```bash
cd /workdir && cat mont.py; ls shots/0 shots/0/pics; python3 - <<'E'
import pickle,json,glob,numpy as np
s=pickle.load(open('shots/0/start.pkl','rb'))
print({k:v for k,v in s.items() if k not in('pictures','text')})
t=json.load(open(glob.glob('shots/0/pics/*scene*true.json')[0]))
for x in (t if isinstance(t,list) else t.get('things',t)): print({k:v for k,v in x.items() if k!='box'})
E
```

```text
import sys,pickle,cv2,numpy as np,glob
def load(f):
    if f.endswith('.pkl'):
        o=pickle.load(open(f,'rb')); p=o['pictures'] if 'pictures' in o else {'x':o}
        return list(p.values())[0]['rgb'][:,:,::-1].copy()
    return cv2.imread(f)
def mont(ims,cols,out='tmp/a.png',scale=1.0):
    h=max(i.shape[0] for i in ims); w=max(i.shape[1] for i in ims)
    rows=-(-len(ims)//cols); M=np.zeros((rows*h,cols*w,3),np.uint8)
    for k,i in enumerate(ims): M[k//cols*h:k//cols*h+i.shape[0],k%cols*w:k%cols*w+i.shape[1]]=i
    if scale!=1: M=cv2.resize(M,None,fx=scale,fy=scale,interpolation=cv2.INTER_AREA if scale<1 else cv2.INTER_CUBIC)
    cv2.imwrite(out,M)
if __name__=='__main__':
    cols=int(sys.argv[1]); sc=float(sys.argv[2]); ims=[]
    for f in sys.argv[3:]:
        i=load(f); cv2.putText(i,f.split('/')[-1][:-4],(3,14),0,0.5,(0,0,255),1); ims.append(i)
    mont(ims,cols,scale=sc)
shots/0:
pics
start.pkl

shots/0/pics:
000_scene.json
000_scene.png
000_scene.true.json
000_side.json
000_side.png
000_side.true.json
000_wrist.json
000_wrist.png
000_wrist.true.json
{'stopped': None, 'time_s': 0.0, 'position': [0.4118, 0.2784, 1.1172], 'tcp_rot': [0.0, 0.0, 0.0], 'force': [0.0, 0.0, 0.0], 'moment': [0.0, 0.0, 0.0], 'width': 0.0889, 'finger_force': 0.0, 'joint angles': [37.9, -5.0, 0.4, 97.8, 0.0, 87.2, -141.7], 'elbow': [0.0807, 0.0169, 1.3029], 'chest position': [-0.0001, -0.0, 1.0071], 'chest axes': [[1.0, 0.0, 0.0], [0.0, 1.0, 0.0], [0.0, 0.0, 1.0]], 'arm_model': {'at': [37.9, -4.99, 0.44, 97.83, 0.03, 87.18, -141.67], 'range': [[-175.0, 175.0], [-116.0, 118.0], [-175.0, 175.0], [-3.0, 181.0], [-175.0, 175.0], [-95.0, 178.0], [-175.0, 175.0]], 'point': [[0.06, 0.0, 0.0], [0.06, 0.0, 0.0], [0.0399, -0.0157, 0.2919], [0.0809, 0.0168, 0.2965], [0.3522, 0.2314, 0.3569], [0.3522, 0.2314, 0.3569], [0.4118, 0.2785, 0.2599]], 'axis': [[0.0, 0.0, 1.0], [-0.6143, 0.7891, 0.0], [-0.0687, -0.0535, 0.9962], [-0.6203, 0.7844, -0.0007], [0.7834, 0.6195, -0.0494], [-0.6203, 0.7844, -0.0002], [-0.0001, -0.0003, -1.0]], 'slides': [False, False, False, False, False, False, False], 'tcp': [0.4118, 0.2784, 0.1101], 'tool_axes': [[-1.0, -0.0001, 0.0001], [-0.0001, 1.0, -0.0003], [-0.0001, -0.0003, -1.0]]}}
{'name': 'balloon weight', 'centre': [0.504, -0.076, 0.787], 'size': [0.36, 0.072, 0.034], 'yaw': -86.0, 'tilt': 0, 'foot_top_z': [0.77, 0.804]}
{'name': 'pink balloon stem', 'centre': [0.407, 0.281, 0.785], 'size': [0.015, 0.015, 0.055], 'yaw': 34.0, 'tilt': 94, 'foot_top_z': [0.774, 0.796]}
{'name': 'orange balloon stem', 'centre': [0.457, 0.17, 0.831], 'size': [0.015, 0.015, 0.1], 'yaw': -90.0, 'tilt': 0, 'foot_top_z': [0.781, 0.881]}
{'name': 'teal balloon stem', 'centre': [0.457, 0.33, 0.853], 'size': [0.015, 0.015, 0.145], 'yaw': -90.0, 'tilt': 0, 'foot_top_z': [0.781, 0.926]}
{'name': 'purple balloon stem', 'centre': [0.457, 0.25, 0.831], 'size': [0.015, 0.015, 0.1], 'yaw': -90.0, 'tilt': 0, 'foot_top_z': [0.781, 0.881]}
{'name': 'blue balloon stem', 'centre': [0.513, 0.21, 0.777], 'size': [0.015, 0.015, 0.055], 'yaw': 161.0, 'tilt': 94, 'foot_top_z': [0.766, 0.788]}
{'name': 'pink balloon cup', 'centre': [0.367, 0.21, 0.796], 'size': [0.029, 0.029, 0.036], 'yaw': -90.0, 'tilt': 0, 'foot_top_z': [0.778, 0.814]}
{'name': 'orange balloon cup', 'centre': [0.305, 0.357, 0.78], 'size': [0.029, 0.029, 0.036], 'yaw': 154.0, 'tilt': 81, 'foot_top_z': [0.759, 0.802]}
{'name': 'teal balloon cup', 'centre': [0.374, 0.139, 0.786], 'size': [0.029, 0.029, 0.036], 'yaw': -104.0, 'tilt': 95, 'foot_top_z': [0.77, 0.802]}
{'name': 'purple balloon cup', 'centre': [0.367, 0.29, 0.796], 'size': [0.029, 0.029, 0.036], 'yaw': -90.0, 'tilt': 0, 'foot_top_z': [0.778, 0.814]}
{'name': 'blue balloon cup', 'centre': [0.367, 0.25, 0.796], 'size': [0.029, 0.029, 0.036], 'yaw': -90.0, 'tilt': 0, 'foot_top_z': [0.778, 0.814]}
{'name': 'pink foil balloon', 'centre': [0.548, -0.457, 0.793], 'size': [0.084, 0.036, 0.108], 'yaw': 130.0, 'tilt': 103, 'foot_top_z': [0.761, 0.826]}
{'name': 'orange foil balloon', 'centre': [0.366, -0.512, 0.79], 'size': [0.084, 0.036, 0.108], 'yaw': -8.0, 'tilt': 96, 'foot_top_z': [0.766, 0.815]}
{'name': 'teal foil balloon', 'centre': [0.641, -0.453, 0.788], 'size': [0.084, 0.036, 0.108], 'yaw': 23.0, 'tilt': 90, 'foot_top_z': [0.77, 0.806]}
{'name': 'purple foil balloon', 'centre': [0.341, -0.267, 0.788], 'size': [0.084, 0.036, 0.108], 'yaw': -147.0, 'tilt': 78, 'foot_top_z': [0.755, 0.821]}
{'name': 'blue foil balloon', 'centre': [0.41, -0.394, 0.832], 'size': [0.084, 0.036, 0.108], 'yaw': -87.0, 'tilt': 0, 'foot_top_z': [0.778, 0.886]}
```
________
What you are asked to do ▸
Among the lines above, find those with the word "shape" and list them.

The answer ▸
    h=max(i.shape[0] for i in ims); w=max(i.shape[1] for i in ims)
    for k,i in enumerate(ims): M[k//cols*h:k//cols*h+i.shape[0],k%cols*w:k%cols*w+i.shape[1]]=i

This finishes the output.